Russia's full-scale invasion of Ukraine in 2022 saw its military seize control of the gigantic Zaporizhzhya NPP, raising fears of a potential meltdown amid fierce fighting between the two countries and leaving Moscow facing accusations of gross irresponsibility.

Sweeping Western-led sanctions targeting the Russian economy are another factor that potentially complicate Russian megaprojects abroad, even if Rosatom -- a key player in the global nuclear economy -- is not currently among the companies targeted.

NPPs also take years and years to build.

Kyrgyzstan, for its part, seems to have no compunctions about moving ahead with a deal.

The Kyrgyz nuclear facility would naturally be much smaller than those being planned in its larger neighbors, but the blueprint is already growing.

Speaking at a February 9 roundtable in Bishkek, Deputy Energy Minister Sabyrbek Sultanbekov said Bishkek was looking at a 300-megawatt Small Modular Reactor (SMR) capable of providing electricity for hundreds of thousands of homes rather than two miniplants that would each have a 50-megawatt capacity.

Rosatom and Kyrgyzstan signed a memorandum of cooperation for the smaller plants in January 2022 at the World Expo-2022 in the United Arab Emirates.

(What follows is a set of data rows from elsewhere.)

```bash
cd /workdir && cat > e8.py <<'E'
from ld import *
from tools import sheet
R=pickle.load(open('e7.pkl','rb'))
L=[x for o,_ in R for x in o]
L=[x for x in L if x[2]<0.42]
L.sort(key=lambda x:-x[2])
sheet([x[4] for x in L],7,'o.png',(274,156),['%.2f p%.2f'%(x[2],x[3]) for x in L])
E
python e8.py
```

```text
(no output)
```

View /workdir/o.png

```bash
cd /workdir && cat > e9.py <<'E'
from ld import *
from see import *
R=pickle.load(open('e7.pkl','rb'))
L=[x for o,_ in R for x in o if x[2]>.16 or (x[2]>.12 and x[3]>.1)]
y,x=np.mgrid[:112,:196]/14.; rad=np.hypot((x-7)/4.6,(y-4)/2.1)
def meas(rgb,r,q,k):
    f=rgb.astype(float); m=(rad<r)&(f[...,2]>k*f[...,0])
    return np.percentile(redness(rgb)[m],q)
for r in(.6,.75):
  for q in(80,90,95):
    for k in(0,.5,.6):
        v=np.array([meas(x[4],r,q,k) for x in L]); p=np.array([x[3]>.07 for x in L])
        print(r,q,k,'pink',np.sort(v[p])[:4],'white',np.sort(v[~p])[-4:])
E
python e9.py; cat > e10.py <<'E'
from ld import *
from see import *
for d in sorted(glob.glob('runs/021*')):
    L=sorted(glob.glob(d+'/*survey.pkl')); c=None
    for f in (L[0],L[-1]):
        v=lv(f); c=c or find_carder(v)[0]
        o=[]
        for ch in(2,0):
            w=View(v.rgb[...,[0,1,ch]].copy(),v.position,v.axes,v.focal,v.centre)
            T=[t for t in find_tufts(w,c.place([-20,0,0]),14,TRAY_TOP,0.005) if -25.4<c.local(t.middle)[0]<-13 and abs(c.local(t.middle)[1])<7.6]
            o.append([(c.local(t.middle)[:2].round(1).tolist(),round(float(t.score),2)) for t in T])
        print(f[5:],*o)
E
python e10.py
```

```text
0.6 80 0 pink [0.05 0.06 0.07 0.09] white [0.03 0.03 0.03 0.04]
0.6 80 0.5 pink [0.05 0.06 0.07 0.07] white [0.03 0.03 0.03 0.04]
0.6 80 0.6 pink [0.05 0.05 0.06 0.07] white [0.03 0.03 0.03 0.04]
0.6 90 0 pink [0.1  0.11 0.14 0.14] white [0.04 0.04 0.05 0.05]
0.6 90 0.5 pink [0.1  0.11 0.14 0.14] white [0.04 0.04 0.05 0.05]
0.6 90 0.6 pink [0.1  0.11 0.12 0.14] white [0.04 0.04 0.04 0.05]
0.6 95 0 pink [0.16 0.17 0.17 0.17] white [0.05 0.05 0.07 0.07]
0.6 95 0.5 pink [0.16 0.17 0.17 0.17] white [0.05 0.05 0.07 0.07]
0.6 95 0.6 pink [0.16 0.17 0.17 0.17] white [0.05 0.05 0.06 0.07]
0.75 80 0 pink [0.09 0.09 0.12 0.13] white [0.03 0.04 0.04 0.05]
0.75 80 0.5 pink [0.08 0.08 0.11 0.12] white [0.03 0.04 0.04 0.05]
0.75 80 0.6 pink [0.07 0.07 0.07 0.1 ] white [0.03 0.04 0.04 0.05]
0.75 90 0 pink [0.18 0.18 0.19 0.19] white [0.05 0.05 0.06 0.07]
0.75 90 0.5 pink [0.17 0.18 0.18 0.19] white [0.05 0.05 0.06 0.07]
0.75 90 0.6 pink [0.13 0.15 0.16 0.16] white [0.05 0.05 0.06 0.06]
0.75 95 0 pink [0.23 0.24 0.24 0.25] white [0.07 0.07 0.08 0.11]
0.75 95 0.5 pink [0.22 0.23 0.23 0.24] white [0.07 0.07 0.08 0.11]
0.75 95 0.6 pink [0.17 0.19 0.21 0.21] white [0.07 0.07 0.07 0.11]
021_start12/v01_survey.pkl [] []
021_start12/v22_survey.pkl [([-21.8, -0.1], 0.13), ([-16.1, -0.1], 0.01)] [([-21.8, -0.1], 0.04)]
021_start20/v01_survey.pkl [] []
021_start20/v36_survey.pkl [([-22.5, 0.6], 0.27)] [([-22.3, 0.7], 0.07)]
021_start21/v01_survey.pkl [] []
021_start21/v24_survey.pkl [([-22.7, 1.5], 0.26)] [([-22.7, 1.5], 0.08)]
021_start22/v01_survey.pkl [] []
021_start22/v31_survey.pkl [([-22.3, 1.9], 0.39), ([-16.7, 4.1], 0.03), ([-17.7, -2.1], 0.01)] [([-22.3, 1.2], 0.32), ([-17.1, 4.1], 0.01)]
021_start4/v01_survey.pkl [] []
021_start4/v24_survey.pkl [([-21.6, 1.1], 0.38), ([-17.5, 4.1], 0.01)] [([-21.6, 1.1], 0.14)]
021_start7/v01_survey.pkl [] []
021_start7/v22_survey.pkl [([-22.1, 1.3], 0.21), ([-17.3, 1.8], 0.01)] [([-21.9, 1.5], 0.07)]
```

Kyrgyzstan's nuclear needs, Sultanbekov said, were dictated by climatic pressure on hydroelectric power, which accounts for around 90 percent of domestically produced electricity.

"We are going through a drought period. We are coming out of it but the shortage has driven us into conditions whereby we have to import electricity," said Sultanbekov as reported by Kaktus Media.

"Last year we imported about 2.7 billion kilowatt hours of electricity from Kazakhstan and Turkmenistan. We must have an alternative that does not depend on natural conditions [as water does]. And this alternative is nuclear energy."